Once installed, the specimen is translated in both horizontal and vertical directions in the plane perpendicular to the optical axis (i.e. γ = 0°) following a cross-type path. Images are acquired at each translated position for use in distortion correction.

System Calibration

To calibrate an experimental setup, images are acquired of the micro-scale grid at various orientations. During the calibration process, the specimen is moved as necessary to maintain adequate focus. Table 7 presents the experimental out-of-plane rotations and in-plane rotations used to acquire 25 images of the micro-grid for calibration. Out-of-plane specimen rotations from −8° to 8° are performed using the eucentric goniometer. In-plane specimen rotations are performed using a built-in Quanta 200 electron beam rotation function.

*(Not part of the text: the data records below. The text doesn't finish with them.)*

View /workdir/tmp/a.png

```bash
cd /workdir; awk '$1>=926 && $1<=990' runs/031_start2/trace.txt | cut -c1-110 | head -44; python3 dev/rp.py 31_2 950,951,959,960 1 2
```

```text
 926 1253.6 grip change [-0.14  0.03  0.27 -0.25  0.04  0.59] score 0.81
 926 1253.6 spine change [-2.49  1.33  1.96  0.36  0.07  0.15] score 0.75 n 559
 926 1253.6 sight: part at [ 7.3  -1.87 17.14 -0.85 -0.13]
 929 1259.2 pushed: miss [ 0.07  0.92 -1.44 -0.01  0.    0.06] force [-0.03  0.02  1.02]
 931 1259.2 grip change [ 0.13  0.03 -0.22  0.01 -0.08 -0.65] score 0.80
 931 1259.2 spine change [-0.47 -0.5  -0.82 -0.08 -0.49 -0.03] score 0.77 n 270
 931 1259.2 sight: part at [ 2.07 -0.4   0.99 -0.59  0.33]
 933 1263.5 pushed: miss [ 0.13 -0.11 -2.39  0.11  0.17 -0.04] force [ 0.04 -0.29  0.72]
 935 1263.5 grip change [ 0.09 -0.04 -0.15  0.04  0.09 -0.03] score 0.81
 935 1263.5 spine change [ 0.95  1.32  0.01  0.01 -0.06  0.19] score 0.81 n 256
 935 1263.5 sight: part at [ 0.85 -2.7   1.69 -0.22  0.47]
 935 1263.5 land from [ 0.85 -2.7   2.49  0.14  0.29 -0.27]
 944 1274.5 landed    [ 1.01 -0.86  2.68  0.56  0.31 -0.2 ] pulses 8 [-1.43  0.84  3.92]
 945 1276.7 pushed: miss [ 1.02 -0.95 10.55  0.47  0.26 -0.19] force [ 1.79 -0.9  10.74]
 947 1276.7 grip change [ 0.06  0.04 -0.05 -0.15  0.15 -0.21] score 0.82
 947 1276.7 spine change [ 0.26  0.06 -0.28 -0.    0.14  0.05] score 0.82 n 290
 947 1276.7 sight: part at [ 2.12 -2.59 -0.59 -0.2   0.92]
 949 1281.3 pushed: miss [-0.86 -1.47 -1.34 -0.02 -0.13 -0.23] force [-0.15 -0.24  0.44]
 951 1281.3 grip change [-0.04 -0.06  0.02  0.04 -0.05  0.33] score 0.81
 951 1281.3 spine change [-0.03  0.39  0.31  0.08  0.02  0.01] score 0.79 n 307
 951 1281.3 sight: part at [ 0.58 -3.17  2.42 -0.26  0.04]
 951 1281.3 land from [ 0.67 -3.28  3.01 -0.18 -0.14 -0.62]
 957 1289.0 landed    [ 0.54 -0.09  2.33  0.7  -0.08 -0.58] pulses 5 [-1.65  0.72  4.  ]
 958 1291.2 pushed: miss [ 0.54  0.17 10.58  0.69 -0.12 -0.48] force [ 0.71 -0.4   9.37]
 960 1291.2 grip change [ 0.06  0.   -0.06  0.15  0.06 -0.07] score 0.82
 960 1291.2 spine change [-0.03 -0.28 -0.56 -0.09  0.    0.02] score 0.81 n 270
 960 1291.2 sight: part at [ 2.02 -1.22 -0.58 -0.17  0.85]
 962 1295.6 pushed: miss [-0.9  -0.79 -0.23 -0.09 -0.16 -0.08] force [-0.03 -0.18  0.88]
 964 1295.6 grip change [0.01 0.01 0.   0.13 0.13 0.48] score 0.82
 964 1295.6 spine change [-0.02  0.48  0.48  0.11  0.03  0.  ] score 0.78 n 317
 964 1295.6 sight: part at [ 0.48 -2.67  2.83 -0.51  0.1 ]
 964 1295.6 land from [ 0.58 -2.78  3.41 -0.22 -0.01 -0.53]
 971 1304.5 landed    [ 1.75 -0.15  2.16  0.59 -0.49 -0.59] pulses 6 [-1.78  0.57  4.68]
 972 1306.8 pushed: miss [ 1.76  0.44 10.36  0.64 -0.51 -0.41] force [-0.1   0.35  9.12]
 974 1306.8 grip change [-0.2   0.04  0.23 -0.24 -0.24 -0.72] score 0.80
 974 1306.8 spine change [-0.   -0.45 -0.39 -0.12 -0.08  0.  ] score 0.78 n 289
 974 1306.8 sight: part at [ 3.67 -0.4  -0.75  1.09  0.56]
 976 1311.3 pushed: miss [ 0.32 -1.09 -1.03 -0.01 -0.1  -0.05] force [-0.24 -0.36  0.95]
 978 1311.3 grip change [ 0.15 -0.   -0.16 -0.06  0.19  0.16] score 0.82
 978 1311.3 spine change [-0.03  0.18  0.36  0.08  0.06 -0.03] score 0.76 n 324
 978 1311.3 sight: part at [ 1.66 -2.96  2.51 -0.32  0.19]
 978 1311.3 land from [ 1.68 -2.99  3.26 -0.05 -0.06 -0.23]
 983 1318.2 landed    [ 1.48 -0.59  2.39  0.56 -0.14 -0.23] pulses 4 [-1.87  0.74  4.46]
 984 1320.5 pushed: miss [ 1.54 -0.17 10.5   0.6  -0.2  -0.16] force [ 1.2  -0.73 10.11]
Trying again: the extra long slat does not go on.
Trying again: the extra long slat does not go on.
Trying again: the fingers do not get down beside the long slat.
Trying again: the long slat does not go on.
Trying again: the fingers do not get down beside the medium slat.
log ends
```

Table 7 Image sequence for calibration

Experimental Phase

Once the distortion correction process and the calibration procedure have been completed, all SEM settings are maintained and the specimen is placed on the eucentric goniometer in the SEM chamber. Prior to applying load, images of the planar speckled specimen rotated out-of-plane by −10° and +10°, respectively, are acquired as the reference image pair.

Loading is applied to the specimen and images are acquired with the specimen oriented at −10° and +10° respectively. This process of out-of-plane specimen rotation and incremental loading is repeated until the experiment is completed.

Image Processing

After completing the three primary phases of the experimental work, images are evaluated from each phase.⁸ First, the spatial distortion correction images are processed using procedures outlined previously [32] for optical image correction. Second, all calibration images are analyzed to obtain the center-point position of each grid point. Each identified grid point is corrected for spatial distortion and bundle adjustment procedures within VIC-3D are used to obtain (a) the intrinsic parameters for the SEM stereo-vision system and (b) the orientation and position of each calibration grid.

Finally, all speckle images for the −10° and +10° specimen rotations are corrected for spatial distortion and then input into VIC-3D as stereo image pairs for cross-correlation and three-dimensional motion measurements.